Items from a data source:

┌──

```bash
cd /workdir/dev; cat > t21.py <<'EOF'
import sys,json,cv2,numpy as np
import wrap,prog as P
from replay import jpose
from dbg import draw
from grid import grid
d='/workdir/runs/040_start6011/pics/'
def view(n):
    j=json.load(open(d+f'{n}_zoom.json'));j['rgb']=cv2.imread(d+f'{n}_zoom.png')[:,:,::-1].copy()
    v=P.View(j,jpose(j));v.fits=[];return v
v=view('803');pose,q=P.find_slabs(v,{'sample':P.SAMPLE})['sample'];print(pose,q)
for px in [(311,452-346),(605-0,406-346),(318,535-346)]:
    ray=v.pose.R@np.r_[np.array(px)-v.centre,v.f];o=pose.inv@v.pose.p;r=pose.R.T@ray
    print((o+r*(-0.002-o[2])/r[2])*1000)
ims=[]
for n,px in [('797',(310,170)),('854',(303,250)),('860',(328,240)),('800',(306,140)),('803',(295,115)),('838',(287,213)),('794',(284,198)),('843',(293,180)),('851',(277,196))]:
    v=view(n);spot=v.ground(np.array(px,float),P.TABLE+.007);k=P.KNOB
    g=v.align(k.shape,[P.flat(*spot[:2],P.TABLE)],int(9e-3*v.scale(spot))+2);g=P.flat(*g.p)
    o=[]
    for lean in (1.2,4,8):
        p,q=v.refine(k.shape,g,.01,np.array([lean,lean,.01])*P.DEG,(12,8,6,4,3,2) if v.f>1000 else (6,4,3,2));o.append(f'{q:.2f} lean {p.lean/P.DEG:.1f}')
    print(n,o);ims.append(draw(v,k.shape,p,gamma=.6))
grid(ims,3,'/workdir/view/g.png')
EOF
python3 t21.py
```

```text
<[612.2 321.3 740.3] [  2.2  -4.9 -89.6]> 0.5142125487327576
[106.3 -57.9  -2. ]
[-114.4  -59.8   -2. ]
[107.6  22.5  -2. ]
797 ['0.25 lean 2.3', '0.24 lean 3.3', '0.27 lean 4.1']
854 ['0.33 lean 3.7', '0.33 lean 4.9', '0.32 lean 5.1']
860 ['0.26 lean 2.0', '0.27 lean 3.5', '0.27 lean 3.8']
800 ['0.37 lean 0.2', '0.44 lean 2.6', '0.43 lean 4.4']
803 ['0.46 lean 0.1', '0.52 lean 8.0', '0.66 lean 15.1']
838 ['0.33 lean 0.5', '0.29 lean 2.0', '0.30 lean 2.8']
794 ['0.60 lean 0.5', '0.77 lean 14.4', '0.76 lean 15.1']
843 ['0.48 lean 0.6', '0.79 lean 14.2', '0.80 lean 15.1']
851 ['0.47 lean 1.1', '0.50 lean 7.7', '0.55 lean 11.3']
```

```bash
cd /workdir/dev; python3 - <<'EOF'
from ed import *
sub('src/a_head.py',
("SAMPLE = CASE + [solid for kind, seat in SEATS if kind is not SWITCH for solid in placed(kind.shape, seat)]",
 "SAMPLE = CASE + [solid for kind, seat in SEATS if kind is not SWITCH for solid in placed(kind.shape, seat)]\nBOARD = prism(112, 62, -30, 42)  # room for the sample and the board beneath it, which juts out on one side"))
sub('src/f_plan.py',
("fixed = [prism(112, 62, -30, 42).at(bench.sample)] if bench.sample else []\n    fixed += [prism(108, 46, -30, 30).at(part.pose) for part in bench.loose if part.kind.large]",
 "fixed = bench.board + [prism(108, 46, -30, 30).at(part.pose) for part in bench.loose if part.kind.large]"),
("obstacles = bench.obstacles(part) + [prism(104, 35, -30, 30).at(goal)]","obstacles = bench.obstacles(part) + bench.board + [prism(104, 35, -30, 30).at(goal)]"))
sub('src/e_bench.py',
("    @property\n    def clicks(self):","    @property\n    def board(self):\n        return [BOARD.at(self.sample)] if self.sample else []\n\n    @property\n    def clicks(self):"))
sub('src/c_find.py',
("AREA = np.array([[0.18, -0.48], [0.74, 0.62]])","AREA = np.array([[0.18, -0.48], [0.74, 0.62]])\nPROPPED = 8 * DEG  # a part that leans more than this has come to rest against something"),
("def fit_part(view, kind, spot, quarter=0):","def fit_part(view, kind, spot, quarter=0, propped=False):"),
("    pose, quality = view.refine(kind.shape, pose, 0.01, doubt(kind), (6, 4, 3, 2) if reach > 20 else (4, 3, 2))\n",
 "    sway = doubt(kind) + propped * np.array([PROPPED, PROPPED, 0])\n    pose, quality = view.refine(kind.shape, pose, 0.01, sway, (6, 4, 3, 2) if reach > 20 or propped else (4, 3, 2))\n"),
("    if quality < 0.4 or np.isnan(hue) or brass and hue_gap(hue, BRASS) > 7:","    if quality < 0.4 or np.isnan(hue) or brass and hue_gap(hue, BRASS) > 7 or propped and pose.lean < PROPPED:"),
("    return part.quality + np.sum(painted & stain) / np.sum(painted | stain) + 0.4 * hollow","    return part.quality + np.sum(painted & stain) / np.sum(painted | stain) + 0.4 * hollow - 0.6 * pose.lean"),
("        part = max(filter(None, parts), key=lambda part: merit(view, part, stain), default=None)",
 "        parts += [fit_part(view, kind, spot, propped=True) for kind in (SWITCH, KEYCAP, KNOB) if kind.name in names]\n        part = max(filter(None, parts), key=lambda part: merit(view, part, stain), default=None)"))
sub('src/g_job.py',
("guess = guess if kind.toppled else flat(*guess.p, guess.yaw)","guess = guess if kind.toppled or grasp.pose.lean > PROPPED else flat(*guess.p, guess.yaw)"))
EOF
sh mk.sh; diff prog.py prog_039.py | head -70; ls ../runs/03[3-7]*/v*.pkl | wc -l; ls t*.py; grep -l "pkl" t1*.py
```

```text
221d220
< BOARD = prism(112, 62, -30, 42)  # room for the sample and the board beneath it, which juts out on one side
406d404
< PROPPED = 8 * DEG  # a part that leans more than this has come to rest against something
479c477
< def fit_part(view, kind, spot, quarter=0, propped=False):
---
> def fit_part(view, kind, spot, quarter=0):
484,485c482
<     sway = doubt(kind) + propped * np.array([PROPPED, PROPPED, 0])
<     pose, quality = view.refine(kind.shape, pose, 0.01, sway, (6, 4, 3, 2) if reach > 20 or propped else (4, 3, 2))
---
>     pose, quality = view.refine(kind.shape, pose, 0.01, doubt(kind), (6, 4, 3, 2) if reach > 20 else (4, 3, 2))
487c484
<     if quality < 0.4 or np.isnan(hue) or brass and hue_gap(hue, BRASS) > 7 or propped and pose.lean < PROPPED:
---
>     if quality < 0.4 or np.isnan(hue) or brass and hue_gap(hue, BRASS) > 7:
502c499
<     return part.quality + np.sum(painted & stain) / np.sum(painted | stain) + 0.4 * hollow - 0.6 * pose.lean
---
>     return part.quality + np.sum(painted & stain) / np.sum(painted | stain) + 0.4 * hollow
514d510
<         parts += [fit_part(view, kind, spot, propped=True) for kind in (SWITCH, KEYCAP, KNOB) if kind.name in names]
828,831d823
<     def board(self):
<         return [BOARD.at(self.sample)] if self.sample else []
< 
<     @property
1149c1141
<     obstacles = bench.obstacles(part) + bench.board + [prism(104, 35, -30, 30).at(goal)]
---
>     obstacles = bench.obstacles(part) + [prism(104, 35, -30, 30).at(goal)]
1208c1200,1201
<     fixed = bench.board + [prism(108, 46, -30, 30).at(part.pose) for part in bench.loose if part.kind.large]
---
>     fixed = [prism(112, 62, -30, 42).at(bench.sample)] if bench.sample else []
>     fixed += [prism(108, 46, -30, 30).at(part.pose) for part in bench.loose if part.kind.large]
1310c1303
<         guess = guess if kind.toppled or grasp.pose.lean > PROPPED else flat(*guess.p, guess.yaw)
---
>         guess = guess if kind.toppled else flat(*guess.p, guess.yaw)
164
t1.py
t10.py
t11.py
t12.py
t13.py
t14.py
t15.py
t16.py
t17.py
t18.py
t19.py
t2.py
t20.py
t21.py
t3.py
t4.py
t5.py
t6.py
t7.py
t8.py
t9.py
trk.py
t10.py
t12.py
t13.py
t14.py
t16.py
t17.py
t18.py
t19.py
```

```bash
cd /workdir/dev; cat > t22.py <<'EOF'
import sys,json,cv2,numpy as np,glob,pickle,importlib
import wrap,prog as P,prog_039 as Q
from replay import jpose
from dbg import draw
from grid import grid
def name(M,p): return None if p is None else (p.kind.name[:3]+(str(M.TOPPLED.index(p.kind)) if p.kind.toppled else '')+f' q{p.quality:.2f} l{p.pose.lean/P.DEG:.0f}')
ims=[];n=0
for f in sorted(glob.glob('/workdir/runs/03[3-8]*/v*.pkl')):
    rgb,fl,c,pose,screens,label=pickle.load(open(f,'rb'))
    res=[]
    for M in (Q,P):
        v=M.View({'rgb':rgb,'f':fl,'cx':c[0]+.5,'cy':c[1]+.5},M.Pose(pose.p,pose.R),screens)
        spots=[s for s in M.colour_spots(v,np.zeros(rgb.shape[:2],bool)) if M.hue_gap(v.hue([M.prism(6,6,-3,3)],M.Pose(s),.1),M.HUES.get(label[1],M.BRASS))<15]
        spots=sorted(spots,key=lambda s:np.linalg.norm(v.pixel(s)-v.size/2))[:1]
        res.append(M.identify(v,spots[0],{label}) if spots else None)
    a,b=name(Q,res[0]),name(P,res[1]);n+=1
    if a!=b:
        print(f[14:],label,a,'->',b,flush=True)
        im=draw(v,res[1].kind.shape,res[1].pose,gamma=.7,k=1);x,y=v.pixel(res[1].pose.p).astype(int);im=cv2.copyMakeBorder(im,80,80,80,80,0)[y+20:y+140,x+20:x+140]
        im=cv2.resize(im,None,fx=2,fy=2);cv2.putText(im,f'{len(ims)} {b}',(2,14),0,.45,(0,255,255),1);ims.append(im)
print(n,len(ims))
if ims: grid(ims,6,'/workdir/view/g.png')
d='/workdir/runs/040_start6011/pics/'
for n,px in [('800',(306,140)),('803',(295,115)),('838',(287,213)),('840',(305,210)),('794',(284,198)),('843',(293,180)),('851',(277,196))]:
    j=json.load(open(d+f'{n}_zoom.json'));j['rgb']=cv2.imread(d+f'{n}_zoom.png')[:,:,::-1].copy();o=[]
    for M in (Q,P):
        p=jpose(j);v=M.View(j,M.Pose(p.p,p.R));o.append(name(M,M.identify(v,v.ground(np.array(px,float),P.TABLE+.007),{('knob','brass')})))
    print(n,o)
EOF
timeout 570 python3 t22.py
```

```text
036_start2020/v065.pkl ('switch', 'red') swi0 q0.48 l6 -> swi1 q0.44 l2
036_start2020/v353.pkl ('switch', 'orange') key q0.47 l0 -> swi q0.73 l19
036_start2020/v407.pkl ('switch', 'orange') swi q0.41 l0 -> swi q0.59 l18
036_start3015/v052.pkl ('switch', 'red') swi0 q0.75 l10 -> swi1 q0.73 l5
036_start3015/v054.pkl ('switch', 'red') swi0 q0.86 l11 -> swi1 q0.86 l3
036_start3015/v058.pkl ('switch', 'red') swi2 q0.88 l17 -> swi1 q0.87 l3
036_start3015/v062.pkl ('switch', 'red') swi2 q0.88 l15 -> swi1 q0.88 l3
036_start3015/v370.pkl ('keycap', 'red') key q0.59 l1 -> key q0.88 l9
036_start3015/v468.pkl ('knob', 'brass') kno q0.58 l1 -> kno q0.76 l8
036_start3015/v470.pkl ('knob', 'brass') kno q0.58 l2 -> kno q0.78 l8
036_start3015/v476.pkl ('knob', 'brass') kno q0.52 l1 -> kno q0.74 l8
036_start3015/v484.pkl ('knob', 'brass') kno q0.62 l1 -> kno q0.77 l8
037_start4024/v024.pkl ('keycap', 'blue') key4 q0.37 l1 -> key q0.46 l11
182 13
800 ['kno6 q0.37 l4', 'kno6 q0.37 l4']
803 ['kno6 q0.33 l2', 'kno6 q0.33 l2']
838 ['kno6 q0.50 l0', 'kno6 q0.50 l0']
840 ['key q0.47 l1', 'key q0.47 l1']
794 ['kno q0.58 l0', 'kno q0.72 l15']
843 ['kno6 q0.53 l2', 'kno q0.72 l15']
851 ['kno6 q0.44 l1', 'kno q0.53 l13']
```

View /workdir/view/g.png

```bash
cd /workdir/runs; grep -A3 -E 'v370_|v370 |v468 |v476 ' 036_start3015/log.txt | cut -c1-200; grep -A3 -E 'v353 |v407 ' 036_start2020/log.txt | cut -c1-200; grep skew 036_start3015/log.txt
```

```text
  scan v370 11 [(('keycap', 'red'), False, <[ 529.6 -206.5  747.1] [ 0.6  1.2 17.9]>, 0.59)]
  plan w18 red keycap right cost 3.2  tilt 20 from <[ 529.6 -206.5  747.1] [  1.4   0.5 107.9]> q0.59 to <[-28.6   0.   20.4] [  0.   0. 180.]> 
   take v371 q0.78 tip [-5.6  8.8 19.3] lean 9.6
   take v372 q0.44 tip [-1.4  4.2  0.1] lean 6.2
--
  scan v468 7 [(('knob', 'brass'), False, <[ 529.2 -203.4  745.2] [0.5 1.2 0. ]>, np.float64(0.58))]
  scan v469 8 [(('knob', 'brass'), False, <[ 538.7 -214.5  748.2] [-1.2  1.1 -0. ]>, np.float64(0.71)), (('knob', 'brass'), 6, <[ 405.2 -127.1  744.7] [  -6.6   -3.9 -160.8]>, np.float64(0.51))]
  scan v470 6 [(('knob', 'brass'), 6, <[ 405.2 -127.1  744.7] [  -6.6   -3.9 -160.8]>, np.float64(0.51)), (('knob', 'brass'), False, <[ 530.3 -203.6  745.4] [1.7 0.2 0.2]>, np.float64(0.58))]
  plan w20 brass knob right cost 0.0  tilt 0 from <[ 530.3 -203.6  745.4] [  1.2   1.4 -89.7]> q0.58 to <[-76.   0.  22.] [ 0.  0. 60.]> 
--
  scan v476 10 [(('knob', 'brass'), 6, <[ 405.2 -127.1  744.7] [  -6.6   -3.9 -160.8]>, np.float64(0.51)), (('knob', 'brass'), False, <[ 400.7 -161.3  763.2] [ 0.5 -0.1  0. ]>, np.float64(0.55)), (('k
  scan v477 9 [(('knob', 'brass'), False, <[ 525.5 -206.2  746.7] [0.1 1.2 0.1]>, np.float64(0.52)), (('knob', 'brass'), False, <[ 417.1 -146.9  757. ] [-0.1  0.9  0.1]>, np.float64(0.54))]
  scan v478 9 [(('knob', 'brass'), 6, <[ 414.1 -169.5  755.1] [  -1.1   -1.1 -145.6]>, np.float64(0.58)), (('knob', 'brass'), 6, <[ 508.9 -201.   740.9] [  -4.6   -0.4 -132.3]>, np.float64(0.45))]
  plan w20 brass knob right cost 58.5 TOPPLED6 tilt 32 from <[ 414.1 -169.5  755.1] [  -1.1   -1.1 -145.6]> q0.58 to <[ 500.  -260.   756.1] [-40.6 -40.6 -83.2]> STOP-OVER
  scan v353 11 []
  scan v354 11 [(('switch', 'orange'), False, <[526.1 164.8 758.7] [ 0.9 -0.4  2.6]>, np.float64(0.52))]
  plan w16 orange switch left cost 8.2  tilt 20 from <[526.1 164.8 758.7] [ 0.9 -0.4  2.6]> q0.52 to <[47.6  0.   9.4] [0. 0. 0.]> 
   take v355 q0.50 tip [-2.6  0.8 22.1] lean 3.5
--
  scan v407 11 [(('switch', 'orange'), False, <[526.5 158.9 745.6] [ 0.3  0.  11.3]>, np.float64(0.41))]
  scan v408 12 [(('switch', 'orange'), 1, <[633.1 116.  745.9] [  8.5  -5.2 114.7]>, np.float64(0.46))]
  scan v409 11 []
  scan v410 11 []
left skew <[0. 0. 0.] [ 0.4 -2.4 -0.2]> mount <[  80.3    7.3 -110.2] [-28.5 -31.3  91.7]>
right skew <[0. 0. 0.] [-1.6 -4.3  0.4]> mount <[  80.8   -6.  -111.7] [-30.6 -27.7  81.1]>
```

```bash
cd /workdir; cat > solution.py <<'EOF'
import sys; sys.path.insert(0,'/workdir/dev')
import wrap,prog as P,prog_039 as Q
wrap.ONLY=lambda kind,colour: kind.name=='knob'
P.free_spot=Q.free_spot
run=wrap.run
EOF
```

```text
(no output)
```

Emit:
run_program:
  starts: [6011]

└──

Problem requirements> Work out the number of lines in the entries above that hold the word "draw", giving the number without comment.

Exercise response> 4